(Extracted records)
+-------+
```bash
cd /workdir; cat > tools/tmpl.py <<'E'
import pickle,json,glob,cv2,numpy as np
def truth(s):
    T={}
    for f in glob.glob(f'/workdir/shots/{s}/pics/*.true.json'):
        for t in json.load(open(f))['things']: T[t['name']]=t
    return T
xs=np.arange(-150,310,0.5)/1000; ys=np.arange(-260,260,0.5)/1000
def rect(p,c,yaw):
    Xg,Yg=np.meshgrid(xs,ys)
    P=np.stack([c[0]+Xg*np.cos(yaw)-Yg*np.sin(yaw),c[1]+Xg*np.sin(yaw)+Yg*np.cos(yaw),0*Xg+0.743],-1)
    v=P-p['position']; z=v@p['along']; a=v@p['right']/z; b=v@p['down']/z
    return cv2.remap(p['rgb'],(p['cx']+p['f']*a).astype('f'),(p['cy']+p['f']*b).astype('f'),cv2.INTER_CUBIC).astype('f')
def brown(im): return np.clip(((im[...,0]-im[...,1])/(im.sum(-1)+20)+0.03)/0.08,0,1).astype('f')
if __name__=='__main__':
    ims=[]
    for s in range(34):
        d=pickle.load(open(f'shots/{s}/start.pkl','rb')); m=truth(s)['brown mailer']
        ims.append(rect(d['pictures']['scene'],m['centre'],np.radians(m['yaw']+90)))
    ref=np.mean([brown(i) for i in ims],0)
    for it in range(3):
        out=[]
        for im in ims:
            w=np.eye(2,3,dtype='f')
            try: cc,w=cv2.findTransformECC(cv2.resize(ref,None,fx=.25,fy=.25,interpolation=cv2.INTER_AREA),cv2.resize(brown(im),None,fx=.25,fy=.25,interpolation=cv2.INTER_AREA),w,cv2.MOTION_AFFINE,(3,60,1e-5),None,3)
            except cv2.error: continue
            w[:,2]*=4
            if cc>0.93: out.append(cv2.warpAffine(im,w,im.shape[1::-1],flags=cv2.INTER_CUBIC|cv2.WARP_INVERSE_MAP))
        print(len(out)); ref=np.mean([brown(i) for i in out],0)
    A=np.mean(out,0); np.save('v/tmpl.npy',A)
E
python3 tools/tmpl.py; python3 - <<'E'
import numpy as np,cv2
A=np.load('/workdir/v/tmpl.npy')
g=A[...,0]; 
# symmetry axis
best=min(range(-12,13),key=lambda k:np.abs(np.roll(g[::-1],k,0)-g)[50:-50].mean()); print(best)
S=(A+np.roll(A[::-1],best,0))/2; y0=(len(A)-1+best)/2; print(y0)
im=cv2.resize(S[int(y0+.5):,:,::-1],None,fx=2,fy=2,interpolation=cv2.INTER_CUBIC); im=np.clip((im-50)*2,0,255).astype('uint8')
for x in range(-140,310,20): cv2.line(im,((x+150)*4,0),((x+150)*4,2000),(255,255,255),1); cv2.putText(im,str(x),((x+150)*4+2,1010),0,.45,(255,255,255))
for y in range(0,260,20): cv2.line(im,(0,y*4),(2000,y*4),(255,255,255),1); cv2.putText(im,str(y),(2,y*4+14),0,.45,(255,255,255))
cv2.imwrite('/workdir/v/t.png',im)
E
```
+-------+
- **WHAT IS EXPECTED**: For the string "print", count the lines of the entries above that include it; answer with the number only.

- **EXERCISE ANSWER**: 3